De Vries’s burgeoning international reputation is at least partly thanks to his impressive ongoing series of CDs for the JSB label, recorded on both historic and modern organs in the Netherlands and elsewhere. Featuring both literature and improvisations, it is the latter on the Genevan melodies which have generated particular admiration, just as they do in his live performances. But is the deeply emotional relationship which Dutch church-goers have with those melodies impossible to understand from an Anglophone perspective? “You have to realise that the genius of Calvin was to collect 120-odd beautiful melodies which can be sung easily by a congregation. This is why the Netherlands became so famous for its congregational singing. Now, for the first time since the Reformation, the tradition of singing these melodies is disappearing fast. But ‘Geneva’ is a treasure chest of fascinating Renaissance material which provides so much inspiration for improvisation.”

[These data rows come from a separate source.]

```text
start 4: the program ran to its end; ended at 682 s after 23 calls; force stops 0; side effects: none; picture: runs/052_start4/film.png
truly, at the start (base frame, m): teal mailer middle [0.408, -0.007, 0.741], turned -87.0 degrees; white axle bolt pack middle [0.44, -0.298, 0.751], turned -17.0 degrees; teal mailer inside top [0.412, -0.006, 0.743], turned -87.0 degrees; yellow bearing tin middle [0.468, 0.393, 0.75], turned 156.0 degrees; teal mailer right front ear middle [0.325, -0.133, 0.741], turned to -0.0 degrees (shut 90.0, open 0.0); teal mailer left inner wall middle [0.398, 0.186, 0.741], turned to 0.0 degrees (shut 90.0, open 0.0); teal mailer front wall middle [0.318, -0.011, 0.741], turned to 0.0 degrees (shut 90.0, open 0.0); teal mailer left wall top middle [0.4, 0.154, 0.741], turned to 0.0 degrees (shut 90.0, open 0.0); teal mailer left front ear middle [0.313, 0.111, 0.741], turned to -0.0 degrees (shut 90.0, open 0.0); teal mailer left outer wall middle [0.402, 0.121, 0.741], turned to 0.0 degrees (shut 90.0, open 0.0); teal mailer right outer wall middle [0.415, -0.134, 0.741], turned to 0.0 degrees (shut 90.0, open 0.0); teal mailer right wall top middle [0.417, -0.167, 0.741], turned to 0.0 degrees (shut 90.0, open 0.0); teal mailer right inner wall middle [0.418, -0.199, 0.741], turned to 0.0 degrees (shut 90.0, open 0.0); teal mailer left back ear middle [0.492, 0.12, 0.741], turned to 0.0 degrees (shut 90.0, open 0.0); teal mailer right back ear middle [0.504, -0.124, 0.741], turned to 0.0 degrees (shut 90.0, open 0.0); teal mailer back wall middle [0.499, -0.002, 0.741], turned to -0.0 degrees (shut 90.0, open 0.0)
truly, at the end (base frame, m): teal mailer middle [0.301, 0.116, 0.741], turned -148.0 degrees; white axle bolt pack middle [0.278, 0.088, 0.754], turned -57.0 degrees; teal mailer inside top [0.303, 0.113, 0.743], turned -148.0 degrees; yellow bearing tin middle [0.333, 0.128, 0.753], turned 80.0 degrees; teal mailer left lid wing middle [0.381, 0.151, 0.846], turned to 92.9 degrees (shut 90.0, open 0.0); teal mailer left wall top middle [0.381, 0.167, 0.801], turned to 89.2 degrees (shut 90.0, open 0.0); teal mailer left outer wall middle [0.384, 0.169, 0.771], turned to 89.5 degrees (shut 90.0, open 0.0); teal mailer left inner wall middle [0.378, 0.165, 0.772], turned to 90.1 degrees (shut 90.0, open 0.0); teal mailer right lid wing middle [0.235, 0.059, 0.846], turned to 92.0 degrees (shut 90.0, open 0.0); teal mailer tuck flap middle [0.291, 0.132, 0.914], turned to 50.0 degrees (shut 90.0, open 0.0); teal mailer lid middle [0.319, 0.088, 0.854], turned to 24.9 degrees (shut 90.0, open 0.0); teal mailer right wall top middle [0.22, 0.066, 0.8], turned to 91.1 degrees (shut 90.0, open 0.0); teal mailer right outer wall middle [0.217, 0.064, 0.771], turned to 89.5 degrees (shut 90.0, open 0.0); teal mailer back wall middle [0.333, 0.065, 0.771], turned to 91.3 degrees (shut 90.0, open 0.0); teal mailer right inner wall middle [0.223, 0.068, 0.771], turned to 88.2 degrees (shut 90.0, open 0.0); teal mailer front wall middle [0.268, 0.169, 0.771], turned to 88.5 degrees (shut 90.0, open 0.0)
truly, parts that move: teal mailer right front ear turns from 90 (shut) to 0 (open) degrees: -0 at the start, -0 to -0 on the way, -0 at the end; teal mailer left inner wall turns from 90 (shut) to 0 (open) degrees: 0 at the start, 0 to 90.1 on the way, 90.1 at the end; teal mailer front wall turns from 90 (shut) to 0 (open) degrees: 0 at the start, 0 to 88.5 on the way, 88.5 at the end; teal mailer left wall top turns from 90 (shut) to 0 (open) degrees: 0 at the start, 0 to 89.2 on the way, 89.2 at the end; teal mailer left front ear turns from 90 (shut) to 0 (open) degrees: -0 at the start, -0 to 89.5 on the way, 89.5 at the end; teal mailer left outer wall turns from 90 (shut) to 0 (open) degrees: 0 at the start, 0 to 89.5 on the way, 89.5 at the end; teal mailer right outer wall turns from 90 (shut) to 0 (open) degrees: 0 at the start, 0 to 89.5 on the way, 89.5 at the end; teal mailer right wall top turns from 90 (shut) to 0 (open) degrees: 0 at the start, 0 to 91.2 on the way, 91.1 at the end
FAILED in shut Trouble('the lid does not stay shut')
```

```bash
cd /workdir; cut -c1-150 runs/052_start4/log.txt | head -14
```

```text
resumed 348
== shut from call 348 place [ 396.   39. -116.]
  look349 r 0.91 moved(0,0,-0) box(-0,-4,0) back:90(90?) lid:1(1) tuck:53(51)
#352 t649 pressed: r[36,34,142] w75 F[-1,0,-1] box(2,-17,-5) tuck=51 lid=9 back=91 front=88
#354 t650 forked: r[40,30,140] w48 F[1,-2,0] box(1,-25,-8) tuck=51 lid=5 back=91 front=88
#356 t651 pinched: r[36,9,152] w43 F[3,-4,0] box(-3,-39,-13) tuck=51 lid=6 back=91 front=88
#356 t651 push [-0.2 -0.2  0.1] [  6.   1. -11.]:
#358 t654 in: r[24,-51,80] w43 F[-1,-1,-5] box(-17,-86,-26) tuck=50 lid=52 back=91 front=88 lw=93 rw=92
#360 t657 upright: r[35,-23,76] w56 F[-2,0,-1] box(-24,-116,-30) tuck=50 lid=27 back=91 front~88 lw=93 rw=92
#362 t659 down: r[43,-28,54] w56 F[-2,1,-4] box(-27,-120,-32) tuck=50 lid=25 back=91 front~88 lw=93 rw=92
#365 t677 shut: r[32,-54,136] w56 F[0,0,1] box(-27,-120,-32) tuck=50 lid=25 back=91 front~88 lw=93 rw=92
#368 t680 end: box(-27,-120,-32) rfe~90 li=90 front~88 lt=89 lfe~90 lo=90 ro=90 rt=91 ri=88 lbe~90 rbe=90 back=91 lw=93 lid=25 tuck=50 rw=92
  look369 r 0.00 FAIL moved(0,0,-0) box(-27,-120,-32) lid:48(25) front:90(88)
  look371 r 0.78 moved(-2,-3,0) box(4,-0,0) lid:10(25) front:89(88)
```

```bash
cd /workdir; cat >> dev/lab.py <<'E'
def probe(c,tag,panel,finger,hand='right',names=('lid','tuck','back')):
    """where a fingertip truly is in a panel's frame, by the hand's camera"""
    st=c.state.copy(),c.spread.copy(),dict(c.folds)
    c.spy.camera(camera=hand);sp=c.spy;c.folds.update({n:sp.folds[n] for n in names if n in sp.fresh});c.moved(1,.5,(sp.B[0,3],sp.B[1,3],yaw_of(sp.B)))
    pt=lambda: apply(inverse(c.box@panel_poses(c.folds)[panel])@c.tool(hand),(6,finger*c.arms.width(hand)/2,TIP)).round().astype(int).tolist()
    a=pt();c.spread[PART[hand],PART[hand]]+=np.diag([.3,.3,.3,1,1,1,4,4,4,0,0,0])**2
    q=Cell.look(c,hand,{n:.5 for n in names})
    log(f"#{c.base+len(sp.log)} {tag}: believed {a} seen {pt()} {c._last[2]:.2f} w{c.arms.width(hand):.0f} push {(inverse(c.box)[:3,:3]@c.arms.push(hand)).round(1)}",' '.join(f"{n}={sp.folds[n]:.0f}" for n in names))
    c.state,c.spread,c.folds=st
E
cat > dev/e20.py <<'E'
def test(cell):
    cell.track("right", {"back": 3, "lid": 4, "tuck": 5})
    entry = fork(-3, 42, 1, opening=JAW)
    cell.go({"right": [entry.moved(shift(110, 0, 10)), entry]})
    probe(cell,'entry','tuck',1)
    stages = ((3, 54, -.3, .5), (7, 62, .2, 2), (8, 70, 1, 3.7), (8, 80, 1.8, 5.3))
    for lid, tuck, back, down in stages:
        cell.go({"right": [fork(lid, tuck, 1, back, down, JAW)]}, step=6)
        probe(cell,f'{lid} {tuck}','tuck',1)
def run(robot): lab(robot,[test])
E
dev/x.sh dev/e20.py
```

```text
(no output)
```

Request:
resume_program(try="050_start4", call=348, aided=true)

Sietze de Vries and I are sitting in his remarkable home, the former Free Reformed Church in Niezijl, a tiny village to the West of Groningen. The church itself has become De Vries’s music room, the like of which most can only dream of. The organ was built in 1906 by a local organbuilder, Marten Eertman, who was also active as a plumber. The impressive 12’ case is based on the local 18th century vernacular but the organ itself, a single manual instrument with 11 stops was less valuable. “The action and the windchest are well-made but the pipework was bought in from a supply house and was of lesser quality”. De Vries decided to take advantage of the potential and has commissioned Bernhardt Edskes to build a new two manual, 17 stop organ in the existing case making use of Eertman’s winding system and windchest. The music room’s remarkable instrumentarium already includes a clavichord by Edskes as well as a harpsichord, two reed organs (including one by John Holt) and, most intriguingly, an 1874 two manual house organ by Thomas Hill. “It was built for a mansion near Liverpool as a gift to the daughter of a banker.” The organ, saved and restored by Dutch organbuilder Feenstra, who specialises in the conservation and re-housing of Victorian English organs, stands in the space once occupied by the pulpit and provides De Vries with a Romantic study organ of the highest quality. His interest in the English organ art was already well established however, thanks to his accompanying of the highly active Roden Boys and Girls Choirs who sing liturgical music in the Anglican tradition, albeit without affiliation to a specific church. Although almost unknown as a performer in the UK, this work brings De Vries regularly to England as the choirs take up residence in the Cathedrals and college chapels during holiday periods. “In the Dutch church music culture we have nothing which approaches the English approach to professionalism. It’s a curious situation; in Holland, churches are less and less interested in quality music whilst people who are interested in the arts tend no longer to have anything to do with the church. I accompany a choir, 70% of whom have no church affiliation but who love singing English liturgical music at a high level.”

Sietze de Vries really is living the dream but is there still an ambition which remains unfulfilled?

The organ in the Martinikerk in Groningen remains the number one for me. Every stop is beautiful. I would love to become organist there when Wim van Beek retires!